【懲戒処分】Case658 大学講師の学生とのトラブルがいずれも懲戒事由に該当しないとして戒告及び減給処分が無効とされた事案・学校法人福原学園(減給等)事件・福岡高判令7.9.3労判1343号5頁
【事案の概要】
原告労働者Xは、被告学校法人Yが運営する大学の講師です。Xは、Y法人から以下の2つの懲戒処分を受け、これらがいずれも懲戒事由に当たらないとして、各処分の無効確認、減給分の賃金支払い等を求めて提訴しました。
本件懲戒処分1(戒告):平成28年11月、Xが学内のトレーニングセンターで忘れ物の靴を無断借用し、持ち主の男子学生に見つかってトラブルとなり、男子学生の通報によって警察車両が出動する騒ぎとなったこと等(本件出来事1)を理由とするもの。

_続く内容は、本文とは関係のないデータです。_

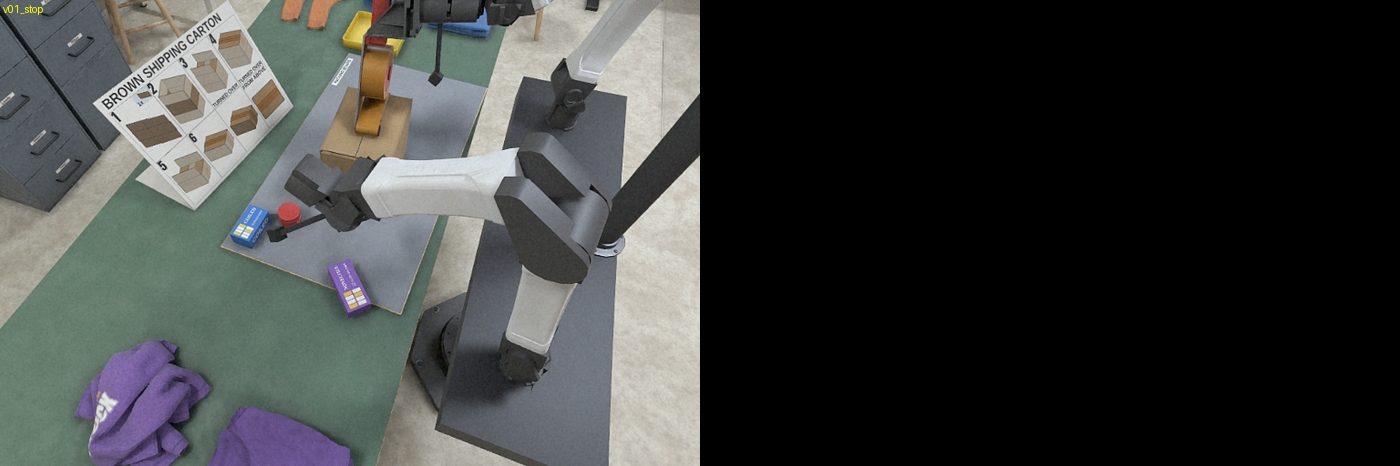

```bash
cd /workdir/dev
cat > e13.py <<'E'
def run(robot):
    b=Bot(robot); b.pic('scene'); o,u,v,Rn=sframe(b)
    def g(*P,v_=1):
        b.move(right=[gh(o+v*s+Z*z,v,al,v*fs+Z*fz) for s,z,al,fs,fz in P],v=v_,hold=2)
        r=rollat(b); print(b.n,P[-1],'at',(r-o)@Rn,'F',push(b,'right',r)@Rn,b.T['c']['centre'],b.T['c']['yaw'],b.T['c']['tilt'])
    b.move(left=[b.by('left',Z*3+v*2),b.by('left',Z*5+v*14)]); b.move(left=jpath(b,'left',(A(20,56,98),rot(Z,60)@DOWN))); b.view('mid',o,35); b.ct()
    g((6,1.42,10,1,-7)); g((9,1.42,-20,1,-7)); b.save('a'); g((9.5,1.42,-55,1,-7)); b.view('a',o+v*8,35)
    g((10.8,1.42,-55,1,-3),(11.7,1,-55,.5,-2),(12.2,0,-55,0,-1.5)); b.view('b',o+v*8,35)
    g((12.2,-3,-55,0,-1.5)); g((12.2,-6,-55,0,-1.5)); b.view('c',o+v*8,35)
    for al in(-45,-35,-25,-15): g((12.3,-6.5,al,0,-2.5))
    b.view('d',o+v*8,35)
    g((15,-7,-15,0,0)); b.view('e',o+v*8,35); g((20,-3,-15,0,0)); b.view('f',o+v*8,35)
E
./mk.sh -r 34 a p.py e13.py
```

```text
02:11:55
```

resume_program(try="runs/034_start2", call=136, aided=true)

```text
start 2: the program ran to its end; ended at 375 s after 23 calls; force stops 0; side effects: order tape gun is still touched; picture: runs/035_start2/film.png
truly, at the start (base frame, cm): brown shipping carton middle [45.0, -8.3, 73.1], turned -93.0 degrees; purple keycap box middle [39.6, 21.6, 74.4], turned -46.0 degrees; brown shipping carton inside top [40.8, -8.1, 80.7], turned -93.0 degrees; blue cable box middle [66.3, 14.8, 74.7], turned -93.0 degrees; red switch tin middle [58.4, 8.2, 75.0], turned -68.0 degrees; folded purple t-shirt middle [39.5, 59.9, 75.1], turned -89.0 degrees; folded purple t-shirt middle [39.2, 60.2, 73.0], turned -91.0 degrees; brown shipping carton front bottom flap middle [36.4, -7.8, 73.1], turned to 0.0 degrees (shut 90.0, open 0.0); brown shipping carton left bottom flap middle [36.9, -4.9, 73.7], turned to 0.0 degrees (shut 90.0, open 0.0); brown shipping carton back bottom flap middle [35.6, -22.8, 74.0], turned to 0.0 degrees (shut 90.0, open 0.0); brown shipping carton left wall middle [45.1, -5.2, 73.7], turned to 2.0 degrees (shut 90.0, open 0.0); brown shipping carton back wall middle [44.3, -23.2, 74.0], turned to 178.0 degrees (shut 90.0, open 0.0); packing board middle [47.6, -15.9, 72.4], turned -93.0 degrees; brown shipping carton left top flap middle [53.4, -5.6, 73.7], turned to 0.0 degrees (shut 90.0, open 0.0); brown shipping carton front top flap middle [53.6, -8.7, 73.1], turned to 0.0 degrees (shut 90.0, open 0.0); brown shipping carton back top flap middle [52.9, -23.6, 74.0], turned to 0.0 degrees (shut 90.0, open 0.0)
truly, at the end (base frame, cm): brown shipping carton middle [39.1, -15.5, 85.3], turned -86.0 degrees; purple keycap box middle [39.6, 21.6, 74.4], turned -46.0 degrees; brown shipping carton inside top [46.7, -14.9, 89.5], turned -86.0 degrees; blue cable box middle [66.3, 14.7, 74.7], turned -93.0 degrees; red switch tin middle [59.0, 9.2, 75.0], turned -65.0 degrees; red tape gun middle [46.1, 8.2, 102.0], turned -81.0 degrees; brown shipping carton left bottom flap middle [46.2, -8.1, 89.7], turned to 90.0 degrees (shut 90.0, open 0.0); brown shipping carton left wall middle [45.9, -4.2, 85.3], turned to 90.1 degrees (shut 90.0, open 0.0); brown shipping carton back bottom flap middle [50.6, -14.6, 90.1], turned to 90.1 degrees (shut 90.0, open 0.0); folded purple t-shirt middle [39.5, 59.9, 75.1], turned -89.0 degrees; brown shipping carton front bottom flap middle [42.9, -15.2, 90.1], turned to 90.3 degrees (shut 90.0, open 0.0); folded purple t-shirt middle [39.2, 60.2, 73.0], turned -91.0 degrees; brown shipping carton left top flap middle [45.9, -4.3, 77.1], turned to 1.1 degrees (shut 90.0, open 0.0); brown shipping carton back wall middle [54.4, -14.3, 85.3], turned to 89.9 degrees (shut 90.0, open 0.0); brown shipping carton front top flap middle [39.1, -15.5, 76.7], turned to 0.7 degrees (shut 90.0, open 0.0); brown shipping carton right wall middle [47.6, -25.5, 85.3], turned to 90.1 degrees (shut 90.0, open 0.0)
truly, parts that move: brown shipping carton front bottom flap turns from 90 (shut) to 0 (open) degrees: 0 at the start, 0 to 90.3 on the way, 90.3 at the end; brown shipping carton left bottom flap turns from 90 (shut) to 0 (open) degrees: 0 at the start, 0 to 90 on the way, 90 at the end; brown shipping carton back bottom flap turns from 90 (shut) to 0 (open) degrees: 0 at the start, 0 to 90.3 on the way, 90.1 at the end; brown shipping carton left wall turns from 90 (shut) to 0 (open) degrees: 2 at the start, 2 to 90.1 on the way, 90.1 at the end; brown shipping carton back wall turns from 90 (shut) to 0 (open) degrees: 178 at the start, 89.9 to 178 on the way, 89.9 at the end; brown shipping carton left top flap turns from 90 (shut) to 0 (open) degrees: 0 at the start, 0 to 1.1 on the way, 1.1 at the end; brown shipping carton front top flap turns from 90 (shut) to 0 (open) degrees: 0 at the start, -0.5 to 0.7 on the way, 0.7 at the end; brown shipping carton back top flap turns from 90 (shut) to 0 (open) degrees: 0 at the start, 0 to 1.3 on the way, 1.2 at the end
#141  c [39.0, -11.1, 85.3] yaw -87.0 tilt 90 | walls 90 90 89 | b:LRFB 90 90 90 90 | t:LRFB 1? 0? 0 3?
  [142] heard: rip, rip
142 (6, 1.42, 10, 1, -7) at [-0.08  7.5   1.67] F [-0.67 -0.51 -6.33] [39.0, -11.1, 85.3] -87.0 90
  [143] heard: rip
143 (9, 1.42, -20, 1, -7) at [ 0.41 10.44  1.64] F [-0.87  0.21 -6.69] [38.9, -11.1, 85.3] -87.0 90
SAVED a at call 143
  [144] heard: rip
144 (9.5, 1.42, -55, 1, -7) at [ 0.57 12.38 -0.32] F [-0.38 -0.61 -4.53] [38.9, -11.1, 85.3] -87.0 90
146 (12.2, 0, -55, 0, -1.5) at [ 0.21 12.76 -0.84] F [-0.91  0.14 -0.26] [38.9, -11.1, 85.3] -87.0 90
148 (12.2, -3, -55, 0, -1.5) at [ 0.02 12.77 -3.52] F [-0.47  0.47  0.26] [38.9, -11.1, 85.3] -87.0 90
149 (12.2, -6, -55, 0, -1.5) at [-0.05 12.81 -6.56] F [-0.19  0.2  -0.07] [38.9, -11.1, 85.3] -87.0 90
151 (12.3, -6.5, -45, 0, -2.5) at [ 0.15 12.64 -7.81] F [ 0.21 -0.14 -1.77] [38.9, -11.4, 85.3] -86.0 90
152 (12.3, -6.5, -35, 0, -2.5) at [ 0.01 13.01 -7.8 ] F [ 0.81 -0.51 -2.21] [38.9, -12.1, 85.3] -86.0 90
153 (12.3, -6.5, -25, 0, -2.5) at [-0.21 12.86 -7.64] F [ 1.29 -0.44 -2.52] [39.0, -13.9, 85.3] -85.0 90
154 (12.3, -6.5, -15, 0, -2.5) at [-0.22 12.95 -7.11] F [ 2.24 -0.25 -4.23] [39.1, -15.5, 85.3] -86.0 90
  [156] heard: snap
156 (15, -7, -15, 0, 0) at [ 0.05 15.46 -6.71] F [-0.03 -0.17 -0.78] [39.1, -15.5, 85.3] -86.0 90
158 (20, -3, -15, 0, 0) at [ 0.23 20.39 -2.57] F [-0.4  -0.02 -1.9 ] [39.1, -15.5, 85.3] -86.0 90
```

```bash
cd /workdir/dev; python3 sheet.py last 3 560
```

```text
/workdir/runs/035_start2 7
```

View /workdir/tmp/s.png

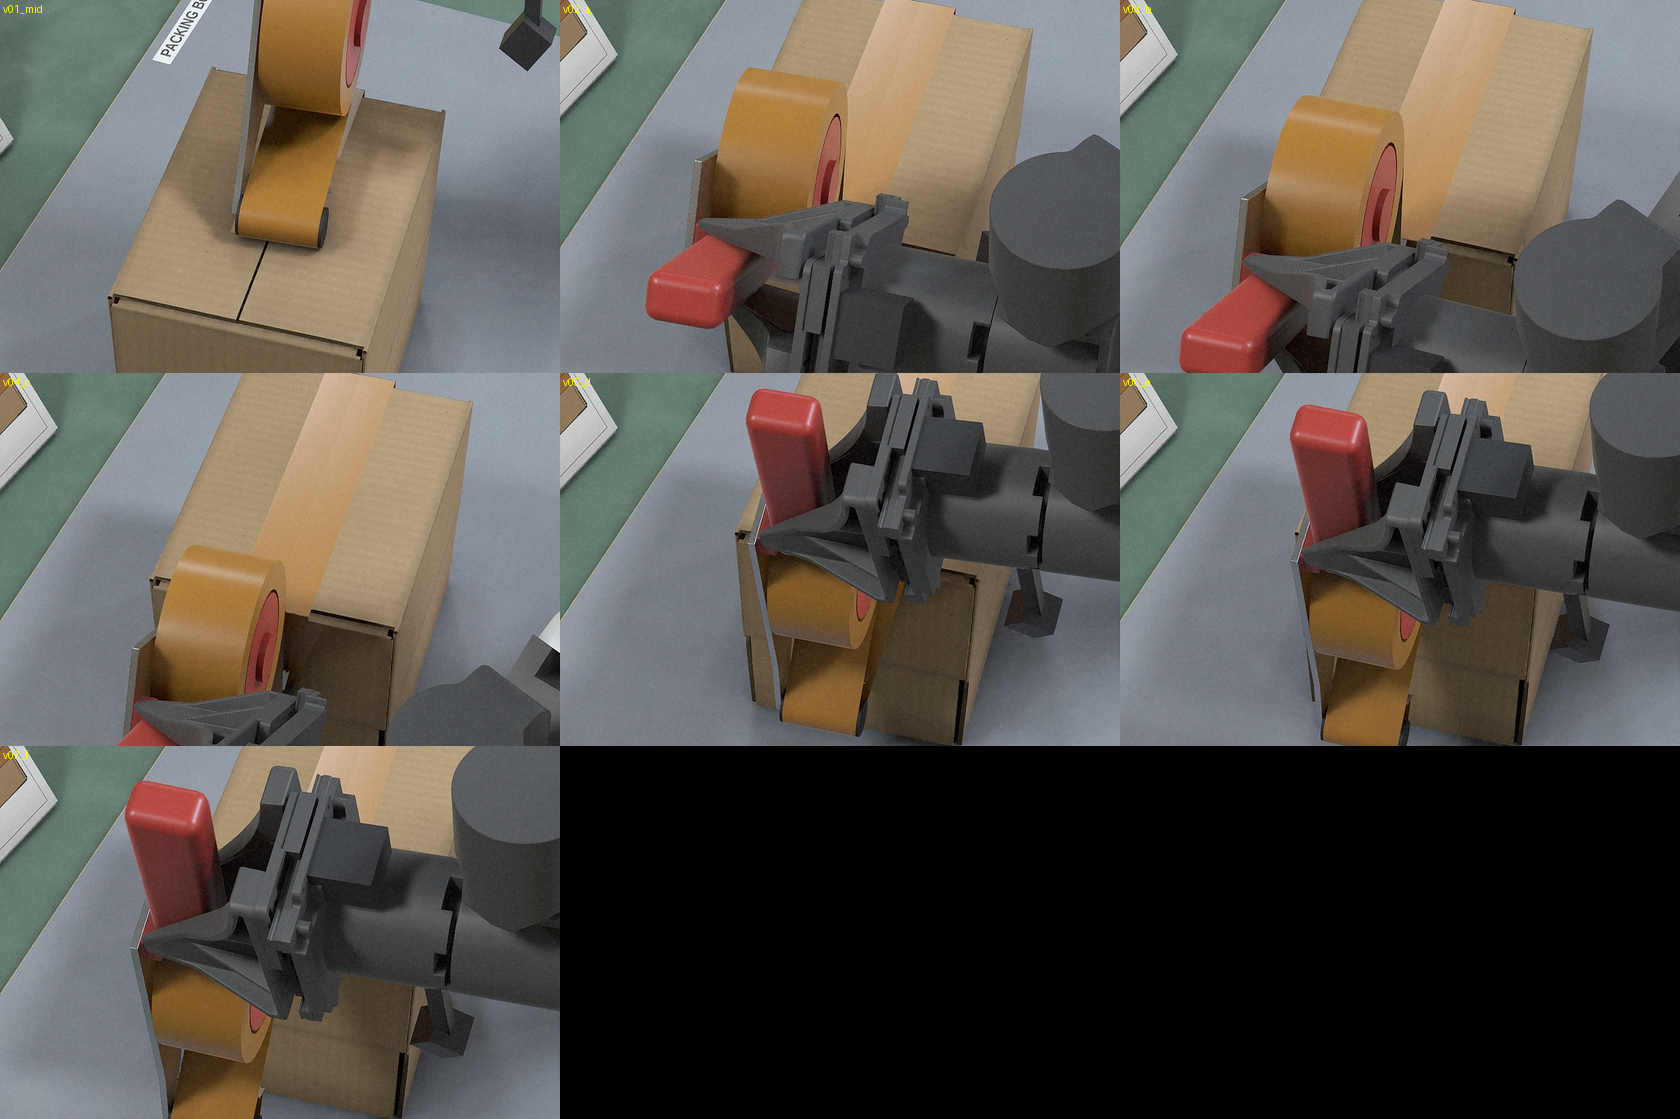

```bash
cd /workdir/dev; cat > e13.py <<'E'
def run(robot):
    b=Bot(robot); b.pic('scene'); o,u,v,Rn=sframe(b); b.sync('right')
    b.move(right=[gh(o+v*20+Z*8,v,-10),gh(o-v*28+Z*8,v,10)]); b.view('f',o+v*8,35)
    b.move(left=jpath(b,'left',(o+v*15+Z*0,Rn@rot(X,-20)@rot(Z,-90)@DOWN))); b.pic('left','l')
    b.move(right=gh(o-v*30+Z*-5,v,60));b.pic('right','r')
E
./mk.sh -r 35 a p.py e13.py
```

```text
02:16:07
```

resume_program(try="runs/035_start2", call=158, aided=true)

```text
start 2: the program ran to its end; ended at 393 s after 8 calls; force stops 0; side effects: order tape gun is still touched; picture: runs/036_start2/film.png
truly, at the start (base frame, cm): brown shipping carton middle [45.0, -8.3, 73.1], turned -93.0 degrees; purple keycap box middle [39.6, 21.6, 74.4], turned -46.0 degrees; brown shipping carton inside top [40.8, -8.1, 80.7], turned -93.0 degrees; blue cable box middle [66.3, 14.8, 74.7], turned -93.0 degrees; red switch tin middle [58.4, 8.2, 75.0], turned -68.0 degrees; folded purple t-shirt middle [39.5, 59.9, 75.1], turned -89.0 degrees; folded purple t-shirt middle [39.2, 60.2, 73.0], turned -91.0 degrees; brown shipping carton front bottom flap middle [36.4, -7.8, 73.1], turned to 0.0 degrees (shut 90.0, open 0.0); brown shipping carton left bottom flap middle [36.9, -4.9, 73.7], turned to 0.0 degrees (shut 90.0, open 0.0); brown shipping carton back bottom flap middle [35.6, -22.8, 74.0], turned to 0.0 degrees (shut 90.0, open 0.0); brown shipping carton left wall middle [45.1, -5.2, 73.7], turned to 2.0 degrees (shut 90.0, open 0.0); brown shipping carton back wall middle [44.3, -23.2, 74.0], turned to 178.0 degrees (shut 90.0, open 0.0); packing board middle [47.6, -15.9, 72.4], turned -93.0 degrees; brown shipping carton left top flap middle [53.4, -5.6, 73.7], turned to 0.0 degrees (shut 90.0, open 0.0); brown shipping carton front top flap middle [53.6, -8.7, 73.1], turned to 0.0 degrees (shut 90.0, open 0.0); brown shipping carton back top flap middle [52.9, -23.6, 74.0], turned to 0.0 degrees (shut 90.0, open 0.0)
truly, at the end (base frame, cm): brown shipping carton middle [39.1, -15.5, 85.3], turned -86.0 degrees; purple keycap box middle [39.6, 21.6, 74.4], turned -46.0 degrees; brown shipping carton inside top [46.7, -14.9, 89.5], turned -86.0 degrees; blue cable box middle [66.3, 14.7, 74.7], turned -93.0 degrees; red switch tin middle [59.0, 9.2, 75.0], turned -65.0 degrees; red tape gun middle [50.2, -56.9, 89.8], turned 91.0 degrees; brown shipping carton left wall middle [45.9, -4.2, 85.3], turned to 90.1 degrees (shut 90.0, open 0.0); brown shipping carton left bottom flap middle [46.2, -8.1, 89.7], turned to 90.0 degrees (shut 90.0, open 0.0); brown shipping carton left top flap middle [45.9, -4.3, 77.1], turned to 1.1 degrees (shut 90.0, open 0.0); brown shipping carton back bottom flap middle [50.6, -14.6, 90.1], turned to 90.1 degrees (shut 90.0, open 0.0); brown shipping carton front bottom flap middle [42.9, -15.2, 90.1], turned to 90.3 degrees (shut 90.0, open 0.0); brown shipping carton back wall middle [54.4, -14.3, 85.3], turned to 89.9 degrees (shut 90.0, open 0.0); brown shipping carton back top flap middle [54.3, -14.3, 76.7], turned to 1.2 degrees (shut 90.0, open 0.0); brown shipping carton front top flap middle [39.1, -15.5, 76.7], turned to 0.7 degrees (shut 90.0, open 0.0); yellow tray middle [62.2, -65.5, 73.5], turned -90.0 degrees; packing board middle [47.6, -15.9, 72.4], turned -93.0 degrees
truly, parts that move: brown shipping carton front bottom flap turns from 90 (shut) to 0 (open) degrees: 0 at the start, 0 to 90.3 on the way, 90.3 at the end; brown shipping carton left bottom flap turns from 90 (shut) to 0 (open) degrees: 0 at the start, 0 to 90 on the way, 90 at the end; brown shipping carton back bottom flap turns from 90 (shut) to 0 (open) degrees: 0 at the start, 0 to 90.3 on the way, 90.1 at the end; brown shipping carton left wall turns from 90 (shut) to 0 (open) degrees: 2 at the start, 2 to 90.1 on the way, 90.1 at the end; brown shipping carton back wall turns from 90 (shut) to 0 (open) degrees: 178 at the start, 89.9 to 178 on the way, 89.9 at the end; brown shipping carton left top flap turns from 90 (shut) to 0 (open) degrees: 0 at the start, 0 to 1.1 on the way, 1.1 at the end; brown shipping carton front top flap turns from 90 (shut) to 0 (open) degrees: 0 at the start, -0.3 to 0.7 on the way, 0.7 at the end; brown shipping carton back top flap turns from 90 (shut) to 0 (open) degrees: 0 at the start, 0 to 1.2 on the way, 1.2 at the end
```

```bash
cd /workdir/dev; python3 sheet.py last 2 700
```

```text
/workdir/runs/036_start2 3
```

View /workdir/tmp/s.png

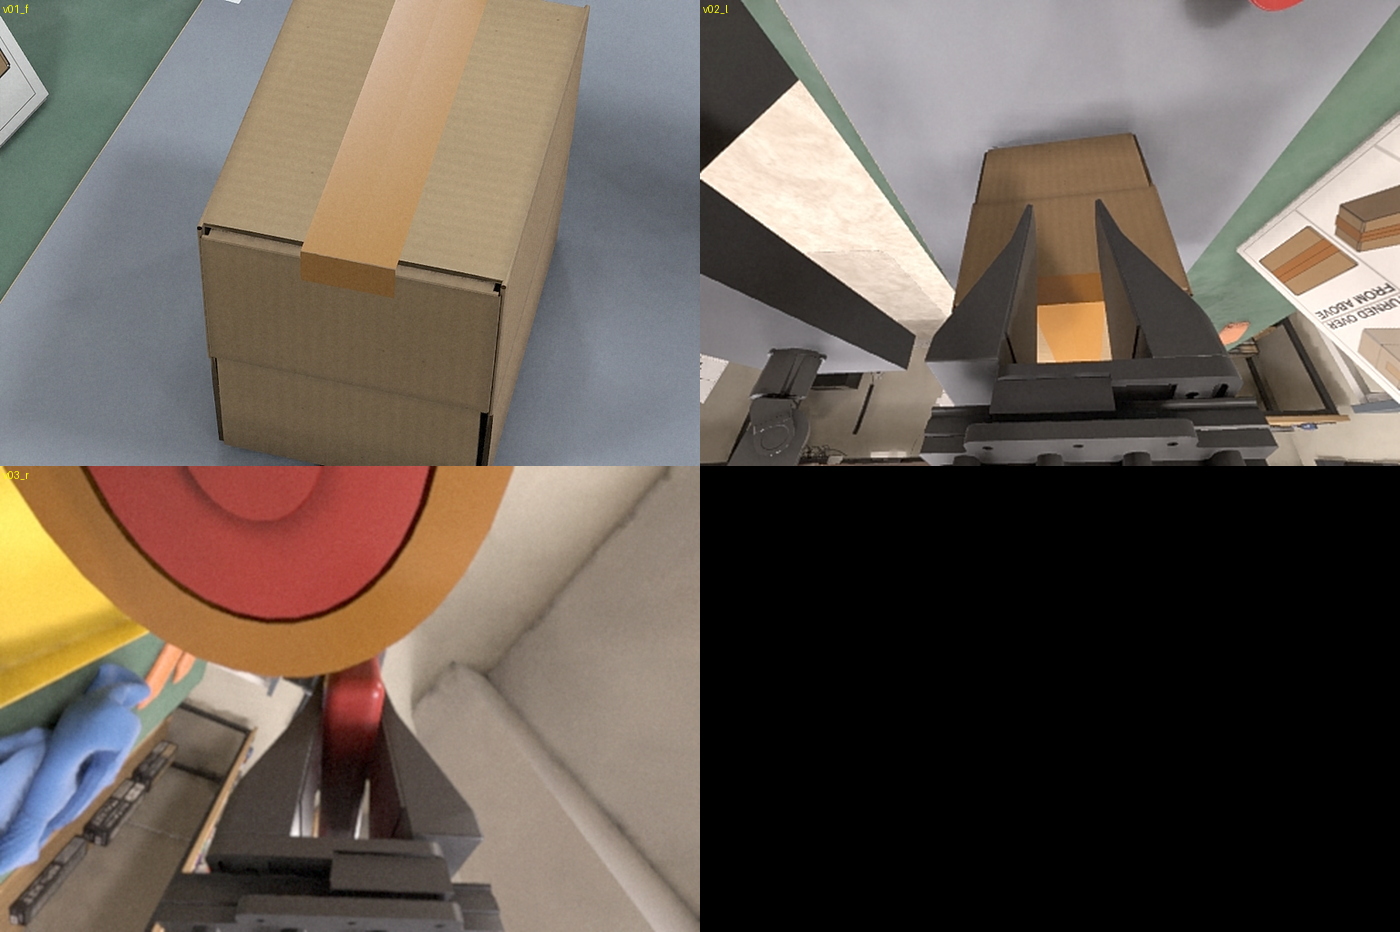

本件懲戒処分2(減給):令和3年〜4年にかけ、Xが担当ゼミの女子学生から妊娠の相談を受けた際、①休学・退学の選択肢を示したこと、②「片親の場合や親が3歳までしっかり育てない場合は、子どもが犯罪者や問題児に育つ可能性が高いという研究結果がある」と伝えたこと、③学生から提出されたプレゼン資料を確認しないまま一方的に追試を決定したこと、④追試時に「不合格にもできるのに時間を割いて追試をしてあげている」という意味に受け取れる発言をしたこと等(本件出来事2)を理由とするもの。
【判決の要旨】
判決は、いずれの懲戒処分についても懲戒事由に当たらないとし、2つの懲戒処分が無効であることの確認や減給分の賃金の支払いを認めました。
1. 本件懲戒処分1(無断借用と学生とのトラブル)について
裁判所は、警察が出動する騒ぎになったのは男子学生の過剰な対応によるものであり、Xの言動と相当因果関係があるとはいえず、名誉や社会的信用を害したとはいえないと判断しました。そして、懲戒権限の行使は,経営秩序の維持確保という目的のために必要不可欠と認められる限度で許容されるというべきであり,教員としての倫理上,一定の非難を受けるべき行為があるとしても,そのような行為がすべて懲戒処分の対象となるものではない。本件出来事 1 の発端となるXの行為は,忘れ物の靴を借用したというものにすぎず,客観的に見て,Yの経営秩序を乱す性質,態様のものではないから,懲戒権限を行使する必要性があるとは認められないとしました。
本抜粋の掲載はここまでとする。